There's that Telegraph perspective again. The same woman. I'm pretty sure, appears in this film, and is named Beth (from her native quarter of Bethnal Green). 

Beth showed signs of recognition, lifted up her weary red eye-lids and stretched out a hand for a fag. I distributed Woodbines. Meths women are heavy drinkers, and can get through three or four wine bottles full in a morning, but they tend to begin slowly and build up as the day wears on. Next to her was Liverpool Jack, an ex-merchant seaman whose nerves had gone West on the convoys, and a man called Pee. He had no other name, nor could any other have done him credit. He was the most abject of the meths men. He had made two or three attempts at suicide, and his last one nearly rang the bell. I thought, sometimes I overdo my relish for offbeat experiences.

The faces that we see are the faces of people who lived through the Blitz. Over eight months of bombing, mostly at night, more than one million London houses were destroyed or damaged and more than 40,000 civilians were killed, almost half of them in London. Much of what we see, I'd suggest, is what we would now describe as post-traumatic stress disorder. 

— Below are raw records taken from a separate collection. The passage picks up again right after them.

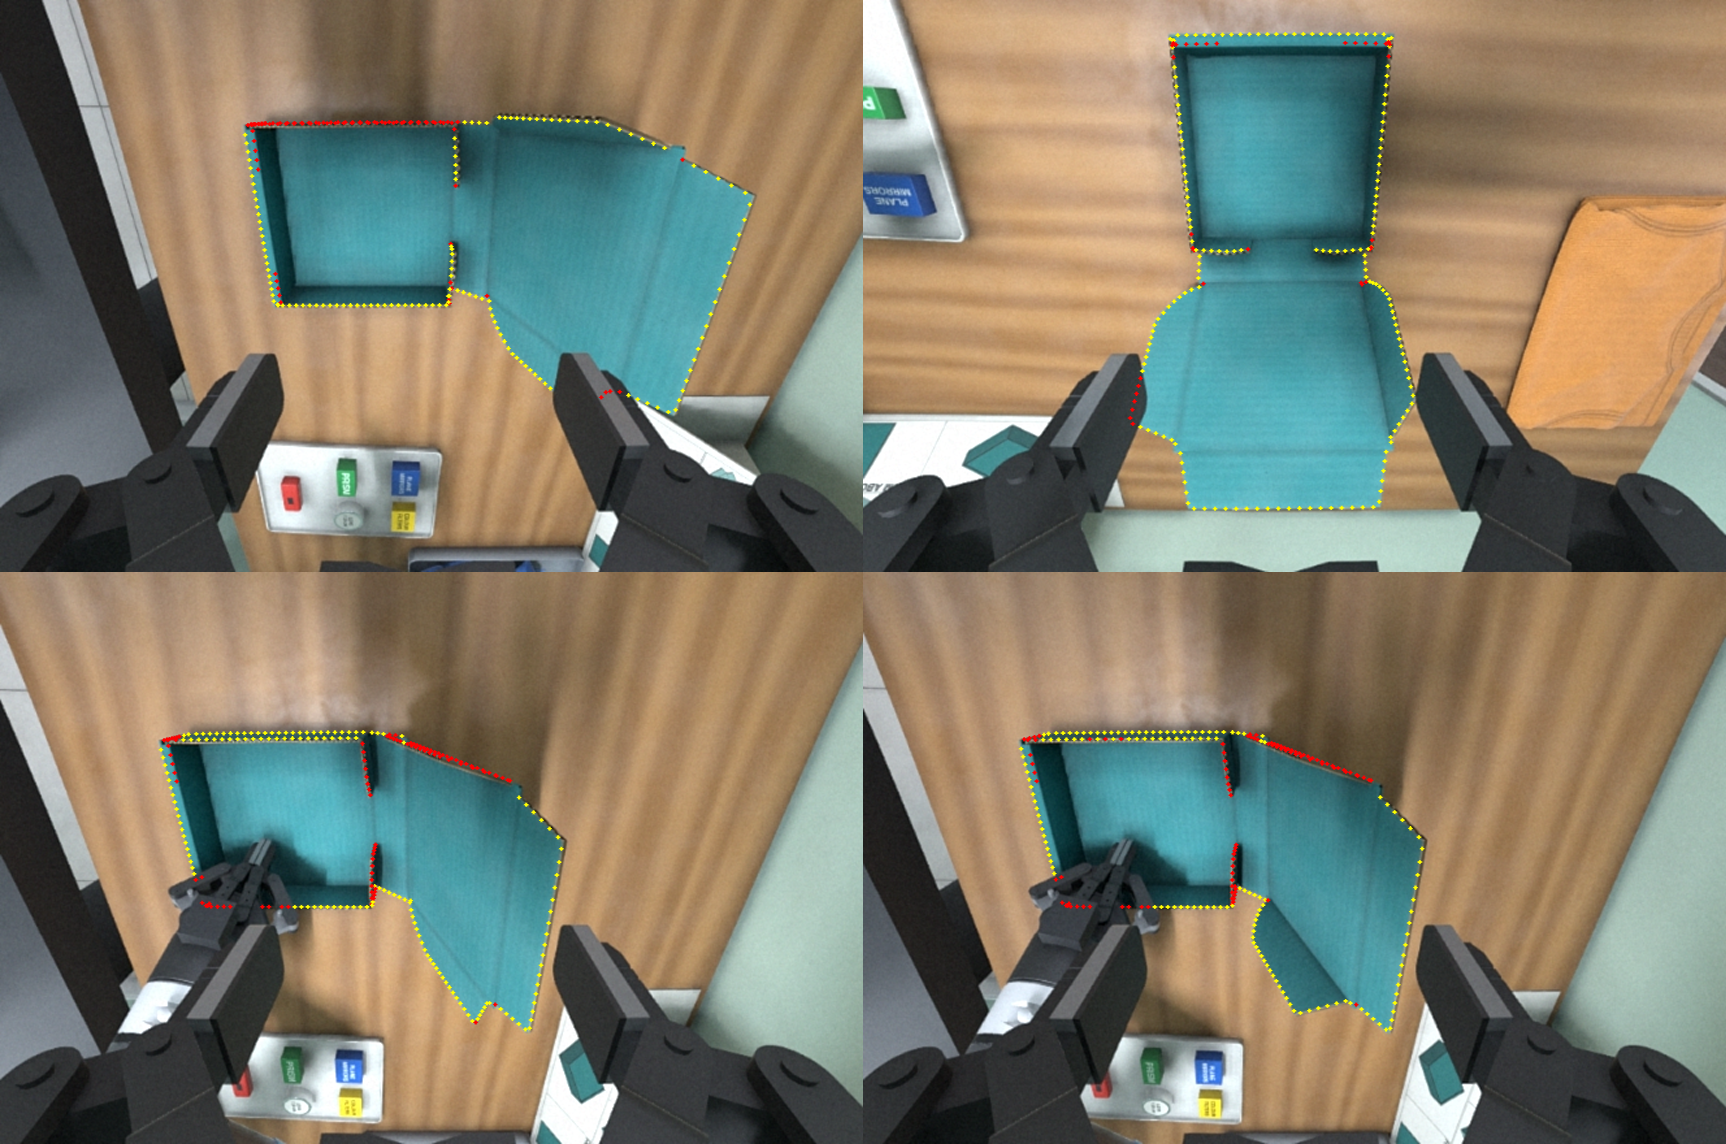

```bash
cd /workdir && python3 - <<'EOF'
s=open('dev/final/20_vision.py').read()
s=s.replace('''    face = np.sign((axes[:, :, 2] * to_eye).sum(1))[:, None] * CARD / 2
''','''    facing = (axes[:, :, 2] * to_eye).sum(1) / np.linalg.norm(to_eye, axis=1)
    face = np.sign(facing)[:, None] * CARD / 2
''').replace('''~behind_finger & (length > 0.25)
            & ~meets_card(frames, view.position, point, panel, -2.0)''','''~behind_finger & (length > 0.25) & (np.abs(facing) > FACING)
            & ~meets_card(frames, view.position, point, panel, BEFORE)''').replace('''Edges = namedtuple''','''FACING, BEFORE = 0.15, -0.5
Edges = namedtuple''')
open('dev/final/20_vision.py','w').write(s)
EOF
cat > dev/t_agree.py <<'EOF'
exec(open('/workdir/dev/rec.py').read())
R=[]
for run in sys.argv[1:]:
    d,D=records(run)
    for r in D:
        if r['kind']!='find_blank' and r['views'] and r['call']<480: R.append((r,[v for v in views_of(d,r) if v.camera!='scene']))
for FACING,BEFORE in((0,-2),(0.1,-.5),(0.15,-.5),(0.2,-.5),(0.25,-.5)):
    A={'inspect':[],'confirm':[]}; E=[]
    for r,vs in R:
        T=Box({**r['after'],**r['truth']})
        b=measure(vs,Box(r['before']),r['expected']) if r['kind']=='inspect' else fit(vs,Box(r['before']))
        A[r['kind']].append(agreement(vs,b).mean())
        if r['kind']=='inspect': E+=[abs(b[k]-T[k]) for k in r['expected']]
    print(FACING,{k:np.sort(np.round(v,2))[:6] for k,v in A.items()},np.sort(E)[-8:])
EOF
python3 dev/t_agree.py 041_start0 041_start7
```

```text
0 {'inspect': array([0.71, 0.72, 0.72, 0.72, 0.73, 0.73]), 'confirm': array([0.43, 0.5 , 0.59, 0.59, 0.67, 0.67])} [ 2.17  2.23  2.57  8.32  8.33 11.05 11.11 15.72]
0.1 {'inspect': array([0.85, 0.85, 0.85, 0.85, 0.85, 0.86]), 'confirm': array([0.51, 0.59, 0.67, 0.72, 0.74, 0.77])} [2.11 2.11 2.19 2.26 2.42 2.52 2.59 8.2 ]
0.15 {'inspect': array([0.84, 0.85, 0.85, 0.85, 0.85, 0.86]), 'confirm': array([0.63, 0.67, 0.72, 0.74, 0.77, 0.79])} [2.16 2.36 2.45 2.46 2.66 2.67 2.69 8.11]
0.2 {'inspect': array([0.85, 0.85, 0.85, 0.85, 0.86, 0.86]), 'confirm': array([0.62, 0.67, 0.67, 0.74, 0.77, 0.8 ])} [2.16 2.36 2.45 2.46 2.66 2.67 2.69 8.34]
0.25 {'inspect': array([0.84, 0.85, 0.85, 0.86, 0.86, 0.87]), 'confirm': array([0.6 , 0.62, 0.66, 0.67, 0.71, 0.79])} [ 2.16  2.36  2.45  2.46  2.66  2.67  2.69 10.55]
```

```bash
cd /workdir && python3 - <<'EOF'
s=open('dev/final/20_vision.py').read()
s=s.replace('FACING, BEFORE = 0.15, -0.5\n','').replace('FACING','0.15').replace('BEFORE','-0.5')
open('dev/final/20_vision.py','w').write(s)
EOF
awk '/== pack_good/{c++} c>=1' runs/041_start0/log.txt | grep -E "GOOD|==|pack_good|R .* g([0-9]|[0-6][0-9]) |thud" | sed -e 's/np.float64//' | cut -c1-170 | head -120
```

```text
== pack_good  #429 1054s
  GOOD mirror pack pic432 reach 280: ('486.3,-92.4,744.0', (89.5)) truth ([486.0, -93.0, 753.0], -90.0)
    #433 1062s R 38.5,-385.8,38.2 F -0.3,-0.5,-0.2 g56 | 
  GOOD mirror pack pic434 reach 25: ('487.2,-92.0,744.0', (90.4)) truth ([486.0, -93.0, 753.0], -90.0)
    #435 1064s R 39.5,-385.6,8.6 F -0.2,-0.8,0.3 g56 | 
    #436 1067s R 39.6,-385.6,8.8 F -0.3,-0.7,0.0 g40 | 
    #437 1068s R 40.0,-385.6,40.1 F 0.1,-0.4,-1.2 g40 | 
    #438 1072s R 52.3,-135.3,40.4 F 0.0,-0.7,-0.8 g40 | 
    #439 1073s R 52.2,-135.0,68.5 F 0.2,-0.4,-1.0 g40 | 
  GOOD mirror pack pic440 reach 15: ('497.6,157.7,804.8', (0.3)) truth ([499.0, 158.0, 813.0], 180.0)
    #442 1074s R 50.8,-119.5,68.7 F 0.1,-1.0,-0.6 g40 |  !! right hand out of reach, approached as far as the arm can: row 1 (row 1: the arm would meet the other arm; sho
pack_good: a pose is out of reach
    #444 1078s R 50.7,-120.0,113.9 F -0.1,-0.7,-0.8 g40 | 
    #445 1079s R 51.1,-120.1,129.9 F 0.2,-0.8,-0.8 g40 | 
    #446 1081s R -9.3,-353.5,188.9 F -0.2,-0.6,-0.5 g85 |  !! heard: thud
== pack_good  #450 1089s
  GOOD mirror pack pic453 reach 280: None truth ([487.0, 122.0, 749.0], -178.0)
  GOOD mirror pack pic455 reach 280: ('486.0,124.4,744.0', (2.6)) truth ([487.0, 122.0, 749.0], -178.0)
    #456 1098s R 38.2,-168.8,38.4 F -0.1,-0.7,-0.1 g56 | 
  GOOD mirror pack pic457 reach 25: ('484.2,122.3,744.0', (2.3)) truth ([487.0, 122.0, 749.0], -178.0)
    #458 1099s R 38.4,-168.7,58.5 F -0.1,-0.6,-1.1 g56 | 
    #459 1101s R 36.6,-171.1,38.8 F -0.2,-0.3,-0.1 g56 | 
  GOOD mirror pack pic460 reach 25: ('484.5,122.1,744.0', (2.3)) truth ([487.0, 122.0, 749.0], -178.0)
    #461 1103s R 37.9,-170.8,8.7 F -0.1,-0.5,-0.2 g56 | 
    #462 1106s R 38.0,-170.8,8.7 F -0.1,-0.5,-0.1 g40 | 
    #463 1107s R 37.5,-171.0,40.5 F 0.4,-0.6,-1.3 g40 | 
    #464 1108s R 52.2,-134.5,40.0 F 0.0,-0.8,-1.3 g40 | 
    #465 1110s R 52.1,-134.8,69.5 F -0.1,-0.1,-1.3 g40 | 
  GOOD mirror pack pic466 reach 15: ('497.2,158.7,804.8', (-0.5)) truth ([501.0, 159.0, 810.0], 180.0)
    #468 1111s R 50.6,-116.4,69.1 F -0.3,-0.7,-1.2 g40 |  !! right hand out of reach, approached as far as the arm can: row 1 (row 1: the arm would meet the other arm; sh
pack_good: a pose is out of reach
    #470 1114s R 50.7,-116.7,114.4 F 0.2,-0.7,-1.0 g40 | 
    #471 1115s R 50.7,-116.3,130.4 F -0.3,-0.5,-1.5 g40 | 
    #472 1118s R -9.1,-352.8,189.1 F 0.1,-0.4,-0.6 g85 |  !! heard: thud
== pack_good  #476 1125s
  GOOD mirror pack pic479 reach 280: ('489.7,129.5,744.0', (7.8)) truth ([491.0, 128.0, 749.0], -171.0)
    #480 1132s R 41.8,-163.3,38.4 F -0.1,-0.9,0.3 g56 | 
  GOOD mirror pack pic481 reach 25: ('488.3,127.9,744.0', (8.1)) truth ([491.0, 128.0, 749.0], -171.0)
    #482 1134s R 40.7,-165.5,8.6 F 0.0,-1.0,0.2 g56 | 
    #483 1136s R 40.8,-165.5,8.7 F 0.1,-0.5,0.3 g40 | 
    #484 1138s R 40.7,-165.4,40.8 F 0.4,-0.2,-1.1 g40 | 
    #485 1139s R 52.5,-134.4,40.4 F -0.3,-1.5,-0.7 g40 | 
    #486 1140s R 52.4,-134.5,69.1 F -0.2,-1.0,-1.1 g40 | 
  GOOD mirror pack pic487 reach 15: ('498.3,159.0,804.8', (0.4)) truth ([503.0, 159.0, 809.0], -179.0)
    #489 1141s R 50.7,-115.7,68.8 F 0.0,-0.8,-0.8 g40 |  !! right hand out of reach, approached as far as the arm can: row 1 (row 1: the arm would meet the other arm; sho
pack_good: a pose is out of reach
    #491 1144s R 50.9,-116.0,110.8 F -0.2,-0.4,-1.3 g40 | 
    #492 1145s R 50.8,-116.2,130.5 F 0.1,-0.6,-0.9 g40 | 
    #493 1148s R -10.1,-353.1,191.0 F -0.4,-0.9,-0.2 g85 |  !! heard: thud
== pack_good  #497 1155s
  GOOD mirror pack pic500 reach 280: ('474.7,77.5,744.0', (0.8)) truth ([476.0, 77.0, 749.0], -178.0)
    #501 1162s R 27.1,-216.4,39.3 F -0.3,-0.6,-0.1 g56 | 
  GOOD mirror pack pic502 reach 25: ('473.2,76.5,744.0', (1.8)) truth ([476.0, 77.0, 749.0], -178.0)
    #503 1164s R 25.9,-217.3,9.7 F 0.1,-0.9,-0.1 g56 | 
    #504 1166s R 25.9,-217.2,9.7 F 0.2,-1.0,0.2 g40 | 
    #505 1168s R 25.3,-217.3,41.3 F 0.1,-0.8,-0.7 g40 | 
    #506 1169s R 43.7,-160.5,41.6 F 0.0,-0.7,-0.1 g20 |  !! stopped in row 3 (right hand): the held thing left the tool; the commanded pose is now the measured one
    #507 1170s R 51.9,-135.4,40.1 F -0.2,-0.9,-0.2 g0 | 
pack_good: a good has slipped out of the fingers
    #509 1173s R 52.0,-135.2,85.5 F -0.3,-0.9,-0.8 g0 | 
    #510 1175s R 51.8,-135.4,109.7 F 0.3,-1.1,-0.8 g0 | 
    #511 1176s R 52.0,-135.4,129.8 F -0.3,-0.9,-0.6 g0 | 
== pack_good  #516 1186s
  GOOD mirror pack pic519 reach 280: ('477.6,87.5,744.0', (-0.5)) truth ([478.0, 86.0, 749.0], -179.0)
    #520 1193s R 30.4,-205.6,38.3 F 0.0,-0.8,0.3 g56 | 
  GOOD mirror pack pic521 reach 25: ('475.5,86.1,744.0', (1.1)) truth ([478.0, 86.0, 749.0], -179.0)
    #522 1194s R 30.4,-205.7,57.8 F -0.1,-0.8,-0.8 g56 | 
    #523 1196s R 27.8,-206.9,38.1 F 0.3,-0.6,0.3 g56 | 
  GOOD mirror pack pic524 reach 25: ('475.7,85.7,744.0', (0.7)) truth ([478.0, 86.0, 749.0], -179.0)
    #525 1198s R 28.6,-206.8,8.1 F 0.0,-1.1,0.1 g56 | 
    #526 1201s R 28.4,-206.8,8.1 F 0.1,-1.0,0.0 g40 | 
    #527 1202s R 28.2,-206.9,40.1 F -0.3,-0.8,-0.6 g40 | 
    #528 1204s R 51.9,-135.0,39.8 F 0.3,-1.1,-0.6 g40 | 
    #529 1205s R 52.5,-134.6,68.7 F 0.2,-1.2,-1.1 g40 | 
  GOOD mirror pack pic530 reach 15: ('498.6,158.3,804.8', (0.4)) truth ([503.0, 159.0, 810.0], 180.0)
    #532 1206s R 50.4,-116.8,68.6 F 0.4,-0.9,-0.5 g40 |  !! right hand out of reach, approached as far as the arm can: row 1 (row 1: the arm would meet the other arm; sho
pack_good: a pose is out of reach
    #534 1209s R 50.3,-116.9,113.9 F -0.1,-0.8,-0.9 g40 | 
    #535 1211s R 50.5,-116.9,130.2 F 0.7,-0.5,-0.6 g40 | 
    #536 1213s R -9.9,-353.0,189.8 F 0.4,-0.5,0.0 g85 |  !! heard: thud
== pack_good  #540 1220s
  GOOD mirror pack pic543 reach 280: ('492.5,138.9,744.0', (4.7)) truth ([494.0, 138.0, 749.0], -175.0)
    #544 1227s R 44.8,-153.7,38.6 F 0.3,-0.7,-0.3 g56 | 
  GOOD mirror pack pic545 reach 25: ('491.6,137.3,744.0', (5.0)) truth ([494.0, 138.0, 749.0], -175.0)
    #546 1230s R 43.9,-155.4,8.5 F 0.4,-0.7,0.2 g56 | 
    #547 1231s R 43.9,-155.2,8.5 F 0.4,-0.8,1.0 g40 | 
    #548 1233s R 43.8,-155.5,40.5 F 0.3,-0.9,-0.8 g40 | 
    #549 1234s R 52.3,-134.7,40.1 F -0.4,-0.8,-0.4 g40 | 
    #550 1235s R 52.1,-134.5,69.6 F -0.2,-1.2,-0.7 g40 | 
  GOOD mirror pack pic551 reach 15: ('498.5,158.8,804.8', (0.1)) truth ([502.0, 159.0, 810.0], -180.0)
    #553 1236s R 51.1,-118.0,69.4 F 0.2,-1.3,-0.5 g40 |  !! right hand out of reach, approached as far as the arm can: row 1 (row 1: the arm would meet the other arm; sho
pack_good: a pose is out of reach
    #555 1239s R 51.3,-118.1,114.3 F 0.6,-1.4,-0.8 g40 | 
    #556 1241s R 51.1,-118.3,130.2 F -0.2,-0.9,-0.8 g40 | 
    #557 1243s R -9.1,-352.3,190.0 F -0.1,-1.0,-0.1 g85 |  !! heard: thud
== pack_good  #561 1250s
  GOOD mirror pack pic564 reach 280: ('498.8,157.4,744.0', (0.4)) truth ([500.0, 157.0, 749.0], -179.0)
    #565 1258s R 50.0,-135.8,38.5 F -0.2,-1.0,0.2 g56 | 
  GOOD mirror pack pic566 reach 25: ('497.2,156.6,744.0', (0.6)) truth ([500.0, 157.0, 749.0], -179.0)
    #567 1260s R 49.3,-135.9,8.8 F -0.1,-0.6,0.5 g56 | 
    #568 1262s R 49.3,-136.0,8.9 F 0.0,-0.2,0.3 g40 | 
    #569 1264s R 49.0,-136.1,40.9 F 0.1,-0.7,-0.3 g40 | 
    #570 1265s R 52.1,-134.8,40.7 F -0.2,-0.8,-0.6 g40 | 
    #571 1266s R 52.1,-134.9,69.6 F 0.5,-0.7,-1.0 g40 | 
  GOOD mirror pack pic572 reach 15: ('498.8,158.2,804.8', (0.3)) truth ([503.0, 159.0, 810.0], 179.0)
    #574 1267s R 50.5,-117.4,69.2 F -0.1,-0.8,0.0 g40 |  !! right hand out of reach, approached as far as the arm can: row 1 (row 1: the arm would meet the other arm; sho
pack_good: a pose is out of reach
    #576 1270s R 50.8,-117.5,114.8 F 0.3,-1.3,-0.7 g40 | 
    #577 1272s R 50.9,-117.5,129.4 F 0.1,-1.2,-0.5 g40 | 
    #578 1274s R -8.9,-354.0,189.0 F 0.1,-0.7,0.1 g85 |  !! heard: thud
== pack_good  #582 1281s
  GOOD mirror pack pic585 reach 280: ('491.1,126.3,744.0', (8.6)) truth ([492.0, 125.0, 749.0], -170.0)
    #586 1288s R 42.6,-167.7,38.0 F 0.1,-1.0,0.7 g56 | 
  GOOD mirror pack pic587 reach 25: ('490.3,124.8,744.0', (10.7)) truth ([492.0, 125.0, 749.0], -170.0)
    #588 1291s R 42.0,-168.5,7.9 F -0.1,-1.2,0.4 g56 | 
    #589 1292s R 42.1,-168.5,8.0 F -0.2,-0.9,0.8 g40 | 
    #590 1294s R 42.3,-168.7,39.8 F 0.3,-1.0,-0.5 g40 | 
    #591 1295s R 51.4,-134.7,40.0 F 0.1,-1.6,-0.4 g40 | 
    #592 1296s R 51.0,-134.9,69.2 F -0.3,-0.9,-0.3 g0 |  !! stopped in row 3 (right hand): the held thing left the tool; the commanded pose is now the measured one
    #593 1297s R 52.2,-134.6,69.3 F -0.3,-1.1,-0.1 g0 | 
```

But life goes on, and vibrantly, elsewhere. We cut to Mason outside a former Yiddish theatre, now a bingo hall: "The enormous modern blocks are on the march, and already threatening each last little shop on the corner. Cut to the Marx family's bustling deli on Petticoat Lane, then to the bleak empty streets around Spitalfields, a vagrant scavenging among the cabbage stalks. Then Fournier Street (at around the time, I think, that the artists Gilbert and George moved in) and, inevitably, Jack the Ripper.

The end is heartbreaking. A cantor sings the Kaddish, a lament, not only for a community now dispersing, but for the very fabric of that community now being wiped out. by the wrecker's ball.

Mason is refreshingly unsentimental - most of Victorian London was squalid, he says, and the modern eyesores taking its place will in time come to be demolished. That's happening now, of course. But Cohen wants us to go out on a laugh and . well, watch it and see for yourself.